Выбрать главу

Батый разгромил Киевщину, Московию, Польшу, Венгрию, в 1241 году наголову разбил под Лигницем ополчение немецких рыцарей во главе с герцогом Лигницким Генрихом Благочестивым, где после боя монголы нарезали много мешков с левыми ушами рыцарей, и полными победителями ушли к себе на Восток — на выборы нового повелителя: скончался великий хан Огдай.

Впечатление от этого могучего удара с Востока на Европу трудно недооценить. Оно было потрясающим. Вот трогательное тех времен литературное свидетельство того, как оно было принято во Франции, в Париже, где уже процветал Парижский университет, где капеллан короля Людовика IX Святого Роберт Сорбон уже основал Сорбонну — высшую школу для изучения теологии.

«Слушая доклад о таких ужасных событиях, мать короля Людовика IX Бланка Кастильская воскликнула:

— Король, сын мой, где же вы? И король подошел на зов матери.

— Что вам угодно, госпожа моя мать?

И она, — записывает монах-летописец, — испуская глубокие вздохи, проливая слезы, но с решительностью и умом незаурядной дамы говорила своему сыну:

— Что же, что делать нам, сын мой, при столь ужасных обстоятельствах, удары которых доносятся со всех сторон? Ведь мы все, не исключая самой святой церкви, обречены этими татарами на гибель!

На такие слова матери король отвечал печально, но с глубоким вдохновением:

— Не забудьте, госпожа моя мать, небесное утешение — с нами! Если даже эти татары ворвутся к нам или мы, собравшись, пойдем на них, туда на Восток, то и в том и другом случае — наш путь ведет на небеса!»

Благочестивый монах комментирует эти слова Людовика Святого следующим образом:

— Побьем ли мы татар или они перебьют нас — мы все будем у нашего бога — как верующие ли герои, или же как святые мученики!

И замечательное королевское слово это ободрило и воодушевило не только благородных дворян Франция, но и простых жителей ее городов.

Времена хана Батыя давно прошли, но забыты быть не могли. А недавнее падение Константинополя оживило страшные воспоминания.

Однако, хотя опасность подступала снова, время уже несло с собой надежду: наконец-то на свете оказалась страна, которой, по-видимому, под силу прикрыть, спасти Европу с Востока.
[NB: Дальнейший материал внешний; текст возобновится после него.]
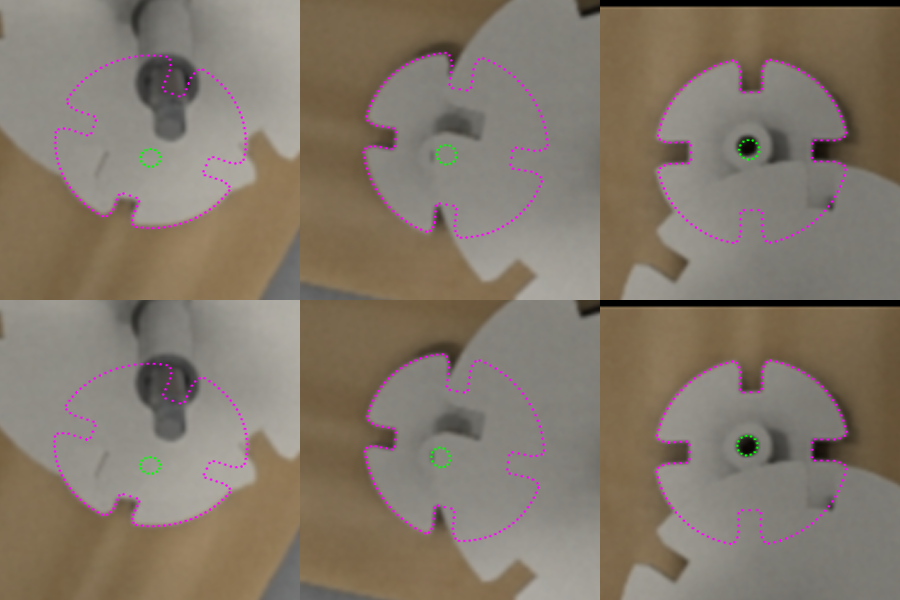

Вся Европа, все ее могучие многие княжества ликовали в восторге, когда впервые, еще за восемьдесят лег до падения Империи ромеев, великий князь Москвы Дмитрий Иванович разбил на Куликовом поле ордынского царя Мамая.

Звезда надежды взошла и засияла тогда над Европой: есть такая сила на востоке Европы, которая может противостоять Востоку Дальнему.

Москва — это не один малый и свободный город-республика, торгующий, соперничающий, интригующий, как европейские города.

Москва — это огромная земля, наполовину полевая, наполовину лесная и потому недоступная конникам.

Москва — это единый огромный народ, одного потока, одной веры с Европой — народ христианский, широкий, простой, как море, мудрый и добрый, как природа. Народ — не орда, народ под единым властителем, князем христианской веры.

Народ такой, как о нем рассказывала царевне Зoe ee няня Евдокия, — добрый, сильный, правдивый, честный, ненавидящий хитрости, жестокости, своеволия мелких вождей, их жадность к чужой власти и к чужому добру.

Народ, дравшийся не за плату золотом или серебром или позволенным грабежом, как наемники Европы. А народ сам безгранично богатый — землями, скотом, полями, отстаивающий свою правду, свою землю и, значит, свою свободу, свою вольную, щедрую жизнь.

Удивительны пути истории — в своей простоте и мудрости. Рокотали колеса кареты кардинала Виссариона, гремели вперестук копыта пары мулов, и, возвращаясь в свою ватиканскую келью, кардинал скорбно размышлял, что, конечно, права царевича Андрея на константинопольский престол несомненны, но столь же ведь несомненно, что у этого шалопая нет никаких возможностей собрать вооруженную силу. Нет у него ни золота, ни порыва, ни обаяния, ни вдохновения: он уже теперь пытается делать в счет блестящего будущего очень небольшие займы. Этот парень не будет иметь никакого авторитета! Нет размаха! Далеко не пойдет!